Organic vs. Inorganic Stain
Organic stains are caused by living or once-living things: algae, mold, mildew, lichen, tannins from leaves, berry drip, insect excretion, pet urine, and so on. They contain carbon and respond to oxidizing chemistry — sodium hypochlorite or hydrogen peroxide (percarbonate) — which breaks the carbon bonds and destroys the stain at the molecular level. Inorganic stains are mineral-based: rust, hard-water deposits, efflorescence, metallic irrigation over-spray, fertilizer streaks, and the like. They contain no carbon and will not respond to bleach at all — you need an acid or a chelating agent to dissolve the metal or mineral and carry it away.
In depth
Using the wrong chemistry is the #1 way amateurs make a stain worse. Bleach on rust sets the stain permanently. Acid on algae does nothing and etches the surface. A professional identifies whether a stain is organic or inorganic before choosing a treatment, and sometimes uses both in sequence (acid first to remove minerals, then soft wash for biological growth).

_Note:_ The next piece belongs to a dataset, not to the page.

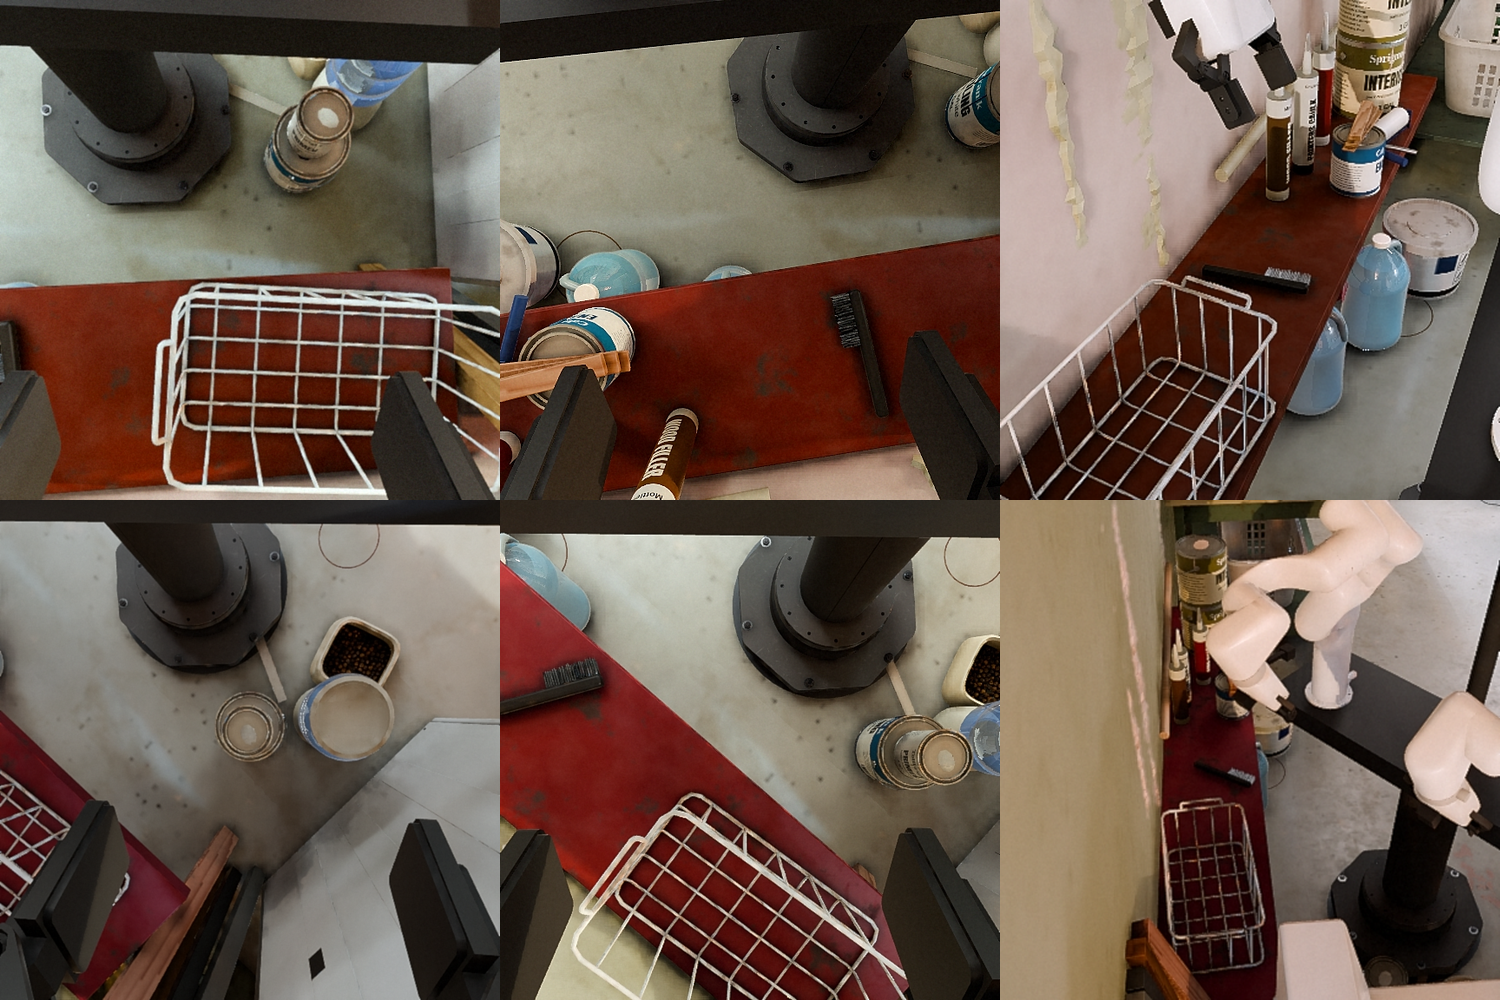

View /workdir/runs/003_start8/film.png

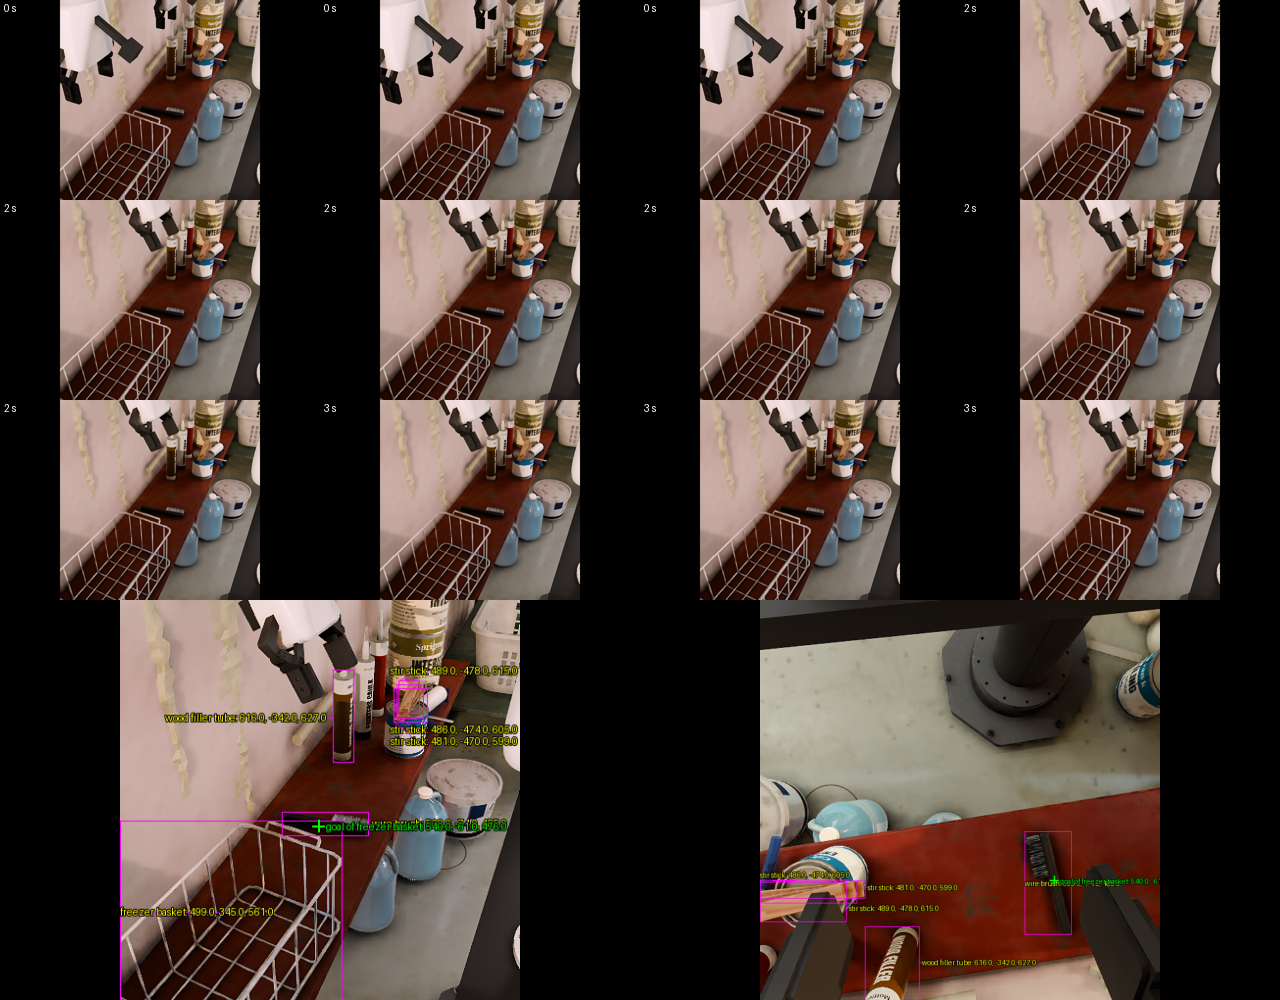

How this shows up on our jobs
Every quote we write identifies whether the stains on a surface are organic, inorganic, or both — because that determines whether we arrive with a soft-wash rig, an acid brightener, or a chelating agent.
Services where this matters
Related terms
Oxidation
Oxidation is the chemical reaction between a surface and oxygen (plus UV light, moisture, and time) that produces a chalky, faded, or dulled appearance. On vinyl siding, oxidation shows up as a powdery white residue that rubs off on your hand. On fiberglass doors and garage doors, it is a milky film that makes the surface look faded. On aluminum gutters, it appears as a crusty, chalk-like coating called "tiger striping" when rain streaks it. On painted metal, oxidation is the precursor to true rust.
Chelating Agent
A chelating agent is a chemical that grabs onto metal ions — calcium, iron, copper, magnesium — and holds them in solution so they can be rinsed away instead of bonding to a surface. The word comes from the Greek chele ("claw") because the molecule literally clamps onto the metal ion like a lobster claw. Common chelators include EDTA, oxalic acid, and citric acid.
Acid Wash
An acid wash in exterior cleaning is the application of a dilute acidic solution — most commonly muriatic (hydrochloric), phosphoric, oxalic, or a proprietary masonry blend — to dissolve mineral-based staining that bleach and surfactants cannot touch. Typical targets include efflorescence on brick, heavy rust from fertilizer or irrigation, mortar haze on new brickwork, mineral deposits on glass, and battery acid on concrete. Acid wash is not a general cleaning method — it is a targeted chemistry tool for specific stains on specific substrates.
Alkaline Cleaner
An alkaline cleaner is a high-pH detergent (typically pH 10-14) that dissolves oil, grease, fats, protein stains, and atmospheric grime by saponifying fatty acids and emulsifying petrochemical contaminants. The most common alkaline ingredients in exterior cleaning are sodium hydroxide (caustic soda), sodium metasilicate, and potassium hydroxide, often combined with surfactants, chelators, and dye. Alkaline cleaners are the counterpart to acid cleaners — pros reach for alkaline chemistry when the stain is organic or petrochemical, and acid when the stain is mineral.
Soft Wash
Soft washing is a low-pressure exterior cleaning method that uses biodegradable detergents and a controlled bleach solution to kill the algae, mold, mildew, and bacteria that cause staining — rather than scouring them off with brute force. A soft wash rig delivers cleaning fluid at roughly 60-200 PSI, comparable to a strong garden hose, which is safe on siding, shingles, painted surfaces, screens, and caulking. The chemistry does the work: the solution dwells on the surface, breaks down the organic growth at the cell level, and is then rinsed clean with fresh water.